Male Sagittal Crest Development

The formation of a sagittal crest is clearly associated with masticatory considerations related to temporalis development relative to cranial size. In contrast with Skelton et al. (1986), Skelton and McHenry (1992) suggest phenotypic features associated with function should not automatically be dismissed as phylogenetically informative, given the concept of phylogenetic niche conservatism (see main text). While some may consider character 5 to be correlated with this character, an examination of Appendix Table 1 shows that this is not the case. For example, while there is a consistent correlation between strong anteromedial incursion of the temporal lines and sagittal crest formation, in some genera, moderate incursion may lead to a weak sagittal crest posteriorly (e.g., Praeanthropus [Kimbel et al., 1994]) or to no sagittal crest at all (e.g., Sahelanthropus [Brunet et al., 2002], Australopithecus, and Pan [D.E. Lieberman et al., 1996; Strait & Grine, 2001]).

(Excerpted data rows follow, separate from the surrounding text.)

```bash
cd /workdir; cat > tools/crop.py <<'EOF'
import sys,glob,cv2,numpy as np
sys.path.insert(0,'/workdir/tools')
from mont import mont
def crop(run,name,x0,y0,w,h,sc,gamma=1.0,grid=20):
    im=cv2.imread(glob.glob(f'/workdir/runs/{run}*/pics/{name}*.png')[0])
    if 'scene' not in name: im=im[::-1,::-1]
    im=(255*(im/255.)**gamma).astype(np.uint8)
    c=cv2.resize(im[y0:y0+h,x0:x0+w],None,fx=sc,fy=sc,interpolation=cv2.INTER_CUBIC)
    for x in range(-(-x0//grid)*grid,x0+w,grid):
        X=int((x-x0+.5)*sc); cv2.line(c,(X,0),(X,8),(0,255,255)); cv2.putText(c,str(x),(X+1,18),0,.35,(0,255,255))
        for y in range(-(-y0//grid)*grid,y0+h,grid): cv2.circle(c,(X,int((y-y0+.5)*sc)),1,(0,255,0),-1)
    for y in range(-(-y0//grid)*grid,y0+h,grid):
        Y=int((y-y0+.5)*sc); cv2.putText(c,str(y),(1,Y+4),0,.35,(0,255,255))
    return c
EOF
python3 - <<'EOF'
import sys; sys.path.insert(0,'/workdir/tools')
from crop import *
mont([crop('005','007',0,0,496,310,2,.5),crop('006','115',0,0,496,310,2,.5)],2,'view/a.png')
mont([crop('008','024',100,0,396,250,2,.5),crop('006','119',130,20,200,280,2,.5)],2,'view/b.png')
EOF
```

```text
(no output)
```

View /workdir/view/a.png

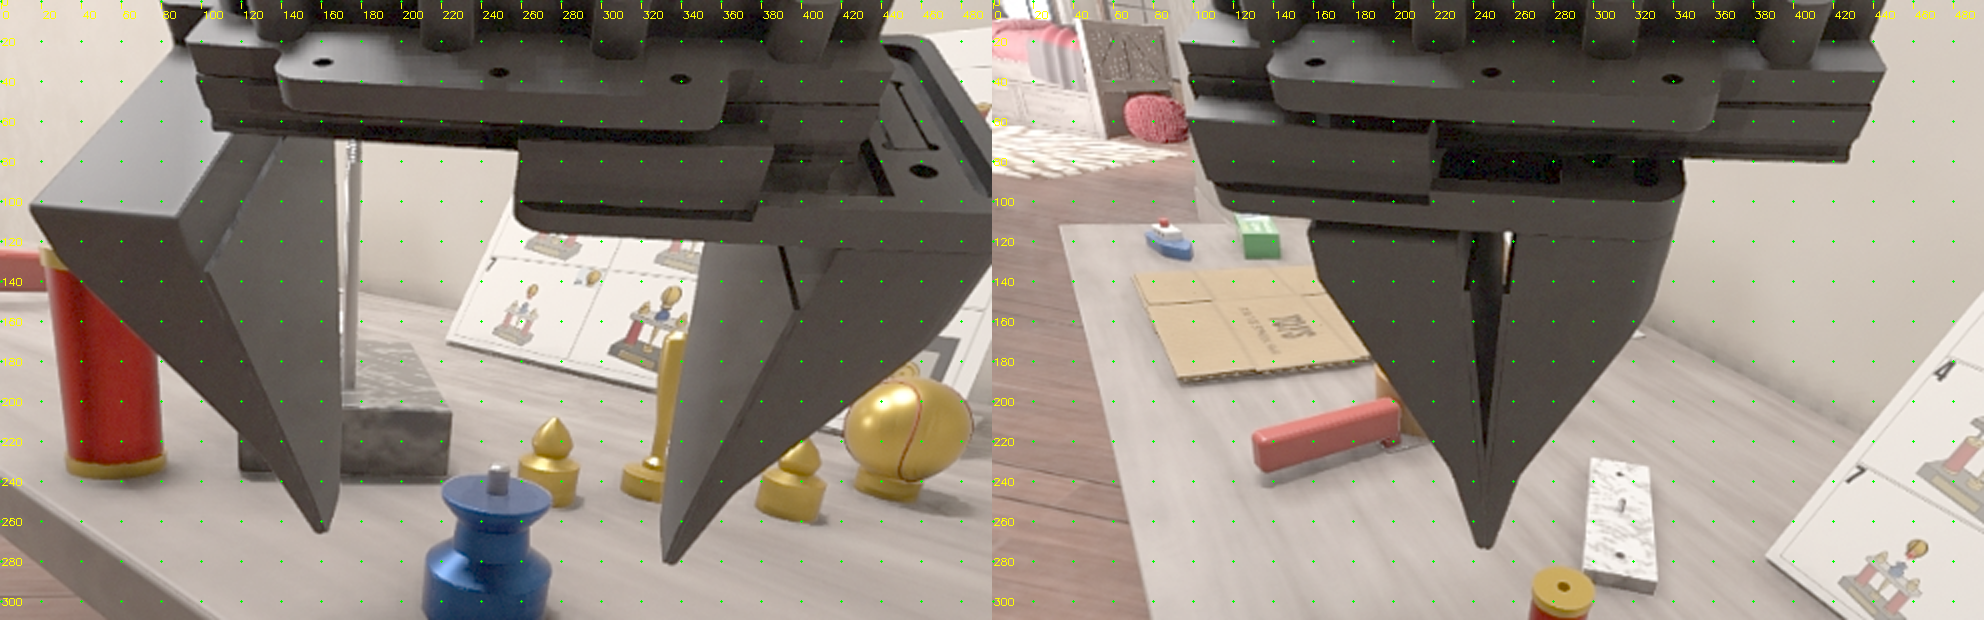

A well-developed sagittal crest (= 0) is observed in Paranthropus males (Tobias, 1967; Rak, 1983; Skelton et al., 1986; Strait et al., 1997; Strait & Grine, 2001), Pongo, and Gorilla. Males of Praeanthropus and the "garhi group" usually have a weak sagittal crest, which is more posteriorly located (= 1) (Kimbel et al., 1994; Asfaw et al., 1999; Strait & Grine, 2001). Where preserved, males of Sahelanthropus (Brunet et al., 2002), Pan, K. platyops (M.G. Leakey et al., 2001), Australopithecus (Rak, 1983; Skelton et al., 1986; Skelton & McHenry, 1992), H. habilis (Tobias, 1991), K. rudolfensis (Strait et al., 1997; Strait & Grine, 2001), H. ergaster (B.A. Wood, 1991), and H. sapiens usually do not have sagittal crests (= 2). Note that while the "australopithecine" material from Sterkfontein is supposed to display sagittal crests, it is not considered here due to the current taxonomic confusion of this material. See Strait et al. (1997) and Strait & Grine (2001) for a differing interpretation.